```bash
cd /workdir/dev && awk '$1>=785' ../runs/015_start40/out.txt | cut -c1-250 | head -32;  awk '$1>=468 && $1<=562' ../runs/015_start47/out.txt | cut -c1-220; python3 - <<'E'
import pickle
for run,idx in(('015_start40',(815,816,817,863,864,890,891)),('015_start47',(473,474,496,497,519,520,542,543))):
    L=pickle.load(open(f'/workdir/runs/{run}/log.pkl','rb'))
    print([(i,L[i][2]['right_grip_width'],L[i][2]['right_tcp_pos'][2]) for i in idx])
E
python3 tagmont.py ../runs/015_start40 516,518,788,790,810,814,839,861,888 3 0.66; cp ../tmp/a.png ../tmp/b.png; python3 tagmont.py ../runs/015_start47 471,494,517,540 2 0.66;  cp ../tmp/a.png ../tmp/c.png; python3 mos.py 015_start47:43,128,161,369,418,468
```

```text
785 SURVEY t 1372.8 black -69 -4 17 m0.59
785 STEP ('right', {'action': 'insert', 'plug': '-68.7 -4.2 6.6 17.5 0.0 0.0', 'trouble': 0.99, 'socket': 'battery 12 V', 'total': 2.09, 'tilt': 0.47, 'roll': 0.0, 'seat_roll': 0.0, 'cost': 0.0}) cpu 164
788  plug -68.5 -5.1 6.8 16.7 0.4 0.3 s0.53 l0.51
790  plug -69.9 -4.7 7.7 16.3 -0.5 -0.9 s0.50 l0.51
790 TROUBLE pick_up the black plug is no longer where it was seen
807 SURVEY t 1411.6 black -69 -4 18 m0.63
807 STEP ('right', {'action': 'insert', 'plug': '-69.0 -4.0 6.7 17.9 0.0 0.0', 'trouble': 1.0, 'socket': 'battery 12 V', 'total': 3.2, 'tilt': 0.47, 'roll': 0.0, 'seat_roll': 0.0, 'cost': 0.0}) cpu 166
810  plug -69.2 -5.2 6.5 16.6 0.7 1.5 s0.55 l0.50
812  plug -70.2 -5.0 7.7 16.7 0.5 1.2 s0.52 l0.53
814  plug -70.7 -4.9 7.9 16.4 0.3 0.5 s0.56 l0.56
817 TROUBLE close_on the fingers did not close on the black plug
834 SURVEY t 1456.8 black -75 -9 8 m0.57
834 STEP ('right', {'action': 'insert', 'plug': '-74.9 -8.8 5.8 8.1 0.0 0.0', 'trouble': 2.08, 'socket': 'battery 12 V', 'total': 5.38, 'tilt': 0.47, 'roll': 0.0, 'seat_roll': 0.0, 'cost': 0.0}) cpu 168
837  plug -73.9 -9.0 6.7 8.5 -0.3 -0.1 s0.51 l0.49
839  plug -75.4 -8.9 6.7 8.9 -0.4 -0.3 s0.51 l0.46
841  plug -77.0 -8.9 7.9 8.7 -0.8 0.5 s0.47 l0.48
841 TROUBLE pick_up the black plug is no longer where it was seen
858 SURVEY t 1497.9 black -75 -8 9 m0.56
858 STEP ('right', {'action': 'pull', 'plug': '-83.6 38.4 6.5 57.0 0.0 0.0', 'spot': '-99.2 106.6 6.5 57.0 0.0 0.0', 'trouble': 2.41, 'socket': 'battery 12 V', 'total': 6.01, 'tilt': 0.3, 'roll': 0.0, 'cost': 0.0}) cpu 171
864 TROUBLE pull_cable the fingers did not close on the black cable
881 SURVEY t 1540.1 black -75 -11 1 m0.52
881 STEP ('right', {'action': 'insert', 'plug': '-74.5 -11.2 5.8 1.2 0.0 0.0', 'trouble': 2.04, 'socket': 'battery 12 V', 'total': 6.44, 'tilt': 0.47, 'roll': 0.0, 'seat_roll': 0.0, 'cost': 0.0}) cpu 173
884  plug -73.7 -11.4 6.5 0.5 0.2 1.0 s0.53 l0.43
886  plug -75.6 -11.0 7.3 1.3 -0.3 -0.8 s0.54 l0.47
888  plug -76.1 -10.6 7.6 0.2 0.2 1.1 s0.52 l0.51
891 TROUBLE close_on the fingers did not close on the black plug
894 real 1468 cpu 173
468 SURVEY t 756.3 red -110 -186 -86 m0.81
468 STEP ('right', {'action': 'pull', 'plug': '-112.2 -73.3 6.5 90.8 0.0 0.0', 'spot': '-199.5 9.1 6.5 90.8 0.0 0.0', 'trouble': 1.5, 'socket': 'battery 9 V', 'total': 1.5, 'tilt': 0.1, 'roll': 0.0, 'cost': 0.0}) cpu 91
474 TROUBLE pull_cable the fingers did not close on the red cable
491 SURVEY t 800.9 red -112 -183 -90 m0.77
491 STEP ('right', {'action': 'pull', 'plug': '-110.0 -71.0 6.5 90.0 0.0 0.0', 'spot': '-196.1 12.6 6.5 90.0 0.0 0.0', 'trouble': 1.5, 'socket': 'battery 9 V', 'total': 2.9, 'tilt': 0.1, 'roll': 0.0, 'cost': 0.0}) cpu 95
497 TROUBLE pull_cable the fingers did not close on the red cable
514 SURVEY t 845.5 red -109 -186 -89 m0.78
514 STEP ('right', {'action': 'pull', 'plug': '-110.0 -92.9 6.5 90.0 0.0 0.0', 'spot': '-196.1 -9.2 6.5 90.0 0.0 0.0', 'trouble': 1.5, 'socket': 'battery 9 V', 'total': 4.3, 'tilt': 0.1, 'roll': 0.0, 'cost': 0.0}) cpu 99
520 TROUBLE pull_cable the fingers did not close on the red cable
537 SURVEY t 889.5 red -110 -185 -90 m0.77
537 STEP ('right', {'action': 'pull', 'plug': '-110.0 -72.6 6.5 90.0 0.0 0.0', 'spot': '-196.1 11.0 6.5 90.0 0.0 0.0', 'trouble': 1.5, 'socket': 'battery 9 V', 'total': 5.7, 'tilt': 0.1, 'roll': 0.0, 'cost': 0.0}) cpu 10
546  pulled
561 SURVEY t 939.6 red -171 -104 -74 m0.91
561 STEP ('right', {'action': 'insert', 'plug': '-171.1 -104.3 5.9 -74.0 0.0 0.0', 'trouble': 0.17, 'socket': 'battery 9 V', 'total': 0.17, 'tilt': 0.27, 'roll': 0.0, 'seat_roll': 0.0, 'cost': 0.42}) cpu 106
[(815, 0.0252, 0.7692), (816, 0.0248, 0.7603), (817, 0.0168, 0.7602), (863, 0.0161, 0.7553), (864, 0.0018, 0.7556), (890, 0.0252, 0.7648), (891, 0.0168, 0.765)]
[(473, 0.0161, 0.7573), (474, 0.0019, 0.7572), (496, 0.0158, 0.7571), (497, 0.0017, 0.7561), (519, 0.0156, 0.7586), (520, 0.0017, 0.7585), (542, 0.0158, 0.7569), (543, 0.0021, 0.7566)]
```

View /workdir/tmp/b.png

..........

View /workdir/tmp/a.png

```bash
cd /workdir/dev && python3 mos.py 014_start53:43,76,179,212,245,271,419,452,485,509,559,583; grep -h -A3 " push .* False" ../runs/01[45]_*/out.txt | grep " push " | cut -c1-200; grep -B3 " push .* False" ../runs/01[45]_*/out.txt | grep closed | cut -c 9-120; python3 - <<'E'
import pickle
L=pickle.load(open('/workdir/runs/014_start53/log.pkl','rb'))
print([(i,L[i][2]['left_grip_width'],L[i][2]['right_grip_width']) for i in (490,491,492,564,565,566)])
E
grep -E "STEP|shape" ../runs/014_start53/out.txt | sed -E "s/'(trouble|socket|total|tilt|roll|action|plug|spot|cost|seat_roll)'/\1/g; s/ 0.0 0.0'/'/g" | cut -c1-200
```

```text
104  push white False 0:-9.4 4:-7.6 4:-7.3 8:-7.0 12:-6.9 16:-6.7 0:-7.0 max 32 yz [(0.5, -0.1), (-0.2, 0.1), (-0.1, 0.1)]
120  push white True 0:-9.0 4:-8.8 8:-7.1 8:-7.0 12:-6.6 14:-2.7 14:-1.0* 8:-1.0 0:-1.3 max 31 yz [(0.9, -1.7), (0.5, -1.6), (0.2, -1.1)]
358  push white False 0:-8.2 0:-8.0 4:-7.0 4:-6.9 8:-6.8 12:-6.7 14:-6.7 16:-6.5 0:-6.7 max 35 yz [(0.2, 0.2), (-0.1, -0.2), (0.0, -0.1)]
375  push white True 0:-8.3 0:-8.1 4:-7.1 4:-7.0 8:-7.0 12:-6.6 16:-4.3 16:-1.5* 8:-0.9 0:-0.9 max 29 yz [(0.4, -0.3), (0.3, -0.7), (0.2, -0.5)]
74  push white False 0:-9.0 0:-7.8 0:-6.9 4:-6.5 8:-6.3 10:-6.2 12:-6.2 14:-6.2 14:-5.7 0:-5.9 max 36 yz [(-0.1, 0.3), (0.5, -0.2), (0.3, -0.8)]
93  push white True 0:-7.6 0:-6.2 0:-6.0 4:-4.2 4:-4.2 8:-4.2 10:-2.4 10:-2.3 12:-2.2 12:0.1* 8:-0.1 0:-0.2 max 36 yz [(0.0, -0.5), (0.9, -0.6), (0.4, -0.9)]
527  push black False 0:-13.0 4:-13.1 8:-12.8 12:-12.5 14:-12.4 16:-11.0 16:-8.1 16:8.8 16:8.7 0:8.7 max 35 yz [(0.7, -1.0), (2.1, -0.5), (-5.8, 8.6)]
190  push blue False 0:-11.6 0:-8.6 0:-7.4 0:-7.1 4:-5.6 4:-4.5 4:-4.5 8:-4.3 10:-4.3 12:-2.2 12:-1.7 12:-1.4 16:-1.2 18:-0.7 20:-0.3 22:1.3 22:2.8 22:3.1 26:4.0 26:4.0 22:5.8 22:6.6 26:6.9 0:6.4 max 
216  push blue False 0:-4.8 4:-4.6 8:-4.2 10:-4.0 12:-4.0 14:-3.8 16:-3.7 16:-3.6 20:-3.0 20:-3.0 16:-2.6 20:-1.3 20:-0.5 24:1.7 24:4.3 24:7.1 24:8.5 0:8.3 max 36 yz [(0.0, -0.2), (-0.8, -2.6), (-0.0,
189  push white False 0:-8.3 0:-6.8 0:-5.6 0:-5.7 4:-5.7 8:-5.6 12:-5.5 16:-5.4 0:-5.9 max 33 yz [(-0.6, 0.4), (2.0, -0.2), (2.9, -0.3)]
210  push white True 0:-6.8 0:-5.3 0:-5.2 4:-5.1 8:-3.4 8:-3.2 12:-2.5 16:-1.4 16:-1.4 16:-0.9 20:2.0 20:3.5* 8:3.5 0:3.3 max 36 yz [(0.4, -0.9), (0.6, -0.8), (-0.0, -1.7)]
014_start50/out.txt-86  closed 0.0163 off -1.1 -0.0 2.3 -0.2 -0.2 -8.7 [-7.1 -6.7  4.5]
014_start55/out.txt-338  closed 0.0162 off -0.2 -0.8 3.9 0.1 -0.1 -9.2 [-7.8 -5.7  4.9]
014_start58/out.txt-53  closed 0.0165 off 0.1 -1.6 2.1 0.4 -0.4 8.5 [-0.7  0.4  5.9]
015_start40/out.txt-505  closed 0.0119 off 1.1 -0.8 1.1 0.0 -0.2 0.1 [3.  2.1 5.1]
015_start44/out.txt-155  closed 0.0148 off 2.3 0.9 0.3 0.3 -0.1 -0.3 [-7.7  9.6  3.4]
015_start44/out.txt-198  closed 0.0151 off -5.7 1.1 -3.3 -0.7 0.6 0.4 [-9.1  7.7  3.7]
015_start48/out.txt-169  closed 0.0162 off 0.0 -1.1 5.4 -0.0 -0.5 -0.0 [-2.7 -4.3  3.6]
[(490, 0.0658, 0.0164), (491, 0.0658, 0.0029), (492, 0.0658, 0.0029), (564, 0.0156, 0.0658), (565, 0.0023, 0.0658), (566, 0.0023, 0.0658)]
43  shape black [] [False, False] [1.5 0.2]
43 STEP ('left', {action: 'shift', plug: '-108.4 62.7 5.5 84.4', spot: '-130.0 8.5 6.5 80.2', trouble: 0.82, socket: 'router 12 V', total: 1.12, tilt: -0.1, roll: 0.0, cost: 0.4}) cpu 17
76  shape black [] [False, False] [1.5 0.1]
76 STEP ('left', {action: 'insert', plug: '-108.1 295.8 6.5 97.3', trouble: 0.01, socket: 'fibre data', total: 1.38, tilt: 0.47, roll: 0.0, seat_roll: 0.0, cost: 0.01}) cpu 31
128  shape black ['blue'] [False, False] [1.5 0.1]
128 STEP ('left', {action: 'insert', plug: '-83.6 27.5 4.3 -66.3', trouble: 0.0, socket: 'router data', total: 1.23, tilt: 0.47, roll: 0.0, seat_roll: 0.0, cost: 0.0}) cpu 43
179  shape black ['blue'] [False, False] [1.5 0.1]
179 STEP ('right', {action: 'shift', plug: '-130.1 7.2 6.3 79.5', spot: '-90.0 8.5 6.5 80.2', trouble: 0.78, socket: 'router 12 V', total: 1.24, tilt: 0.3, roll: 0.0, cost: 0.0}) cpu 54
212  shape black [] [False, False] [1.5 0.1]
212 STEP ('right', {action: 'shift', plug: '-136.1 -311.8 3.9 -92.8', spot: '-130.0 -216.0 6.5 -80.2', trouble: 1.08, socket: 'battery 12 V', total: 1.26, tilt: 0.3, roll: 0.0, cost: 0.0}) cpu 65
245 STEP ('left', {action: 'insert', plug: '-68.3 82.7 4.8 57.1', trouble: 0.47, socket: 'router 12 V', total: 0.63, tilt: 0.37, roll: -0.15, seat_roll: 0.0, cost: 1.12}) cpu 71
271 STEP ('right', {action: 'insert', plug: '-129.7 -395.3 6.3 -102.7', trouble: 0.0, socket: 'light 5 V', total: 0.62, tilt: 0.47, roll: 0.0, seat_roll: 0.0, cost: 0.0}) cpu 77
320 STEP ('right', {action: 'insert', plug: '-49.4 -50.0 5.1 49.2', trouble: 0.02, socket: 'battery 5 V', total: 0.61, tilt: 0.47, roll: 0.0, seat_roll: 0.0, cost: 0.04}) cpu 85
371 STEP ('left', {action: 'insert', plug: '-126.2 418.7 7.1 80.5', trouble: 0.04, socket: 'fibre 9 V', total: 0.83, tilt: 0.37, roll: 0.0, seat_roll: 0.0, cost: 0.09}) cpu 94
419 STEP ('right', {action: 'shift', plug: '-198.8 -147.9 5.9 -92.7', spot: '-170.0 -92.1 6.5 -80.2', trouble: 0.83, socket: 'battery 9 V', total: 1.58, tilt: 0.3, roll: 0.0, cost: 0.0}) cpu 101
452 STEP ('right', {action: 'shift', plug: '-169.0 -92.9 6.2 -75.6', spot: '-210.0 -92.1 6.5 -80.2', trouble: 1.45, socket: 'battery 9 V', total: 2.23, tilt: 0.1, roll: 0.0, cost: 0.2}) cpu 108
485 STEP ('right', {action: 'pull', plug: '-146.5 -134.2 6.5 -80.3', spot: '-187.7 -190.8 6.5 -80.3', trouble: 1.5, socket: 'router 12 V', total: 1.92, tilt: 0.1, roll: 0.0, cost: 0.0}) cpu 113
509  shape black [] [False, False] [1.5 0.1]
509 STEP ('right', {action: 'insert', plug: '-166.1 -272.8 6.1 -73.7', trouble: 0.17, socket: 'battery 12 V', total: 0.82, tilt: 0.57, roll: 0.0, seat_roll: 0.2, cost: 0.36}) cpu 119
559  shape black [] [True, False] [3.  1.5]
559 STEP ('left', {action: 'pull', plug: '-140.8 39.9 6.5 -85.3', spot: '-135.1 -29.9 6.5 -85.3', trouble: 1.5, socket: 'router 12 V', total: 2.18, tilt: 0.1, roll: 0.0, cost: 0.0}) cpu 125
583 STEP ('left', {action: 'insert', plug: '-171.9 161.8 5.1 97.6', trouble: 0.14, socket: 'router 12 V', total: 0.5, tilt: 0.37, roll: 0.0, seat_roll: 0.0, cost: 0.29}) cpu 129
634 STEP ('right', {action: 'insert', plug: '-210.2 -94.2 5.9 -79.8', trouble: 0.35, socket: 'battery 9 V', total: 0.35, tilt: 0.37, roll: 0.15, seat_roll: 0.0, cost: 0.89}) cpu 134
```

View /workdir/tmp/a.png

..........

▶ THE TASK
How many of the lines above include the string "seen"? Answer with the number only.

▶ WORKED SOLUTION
2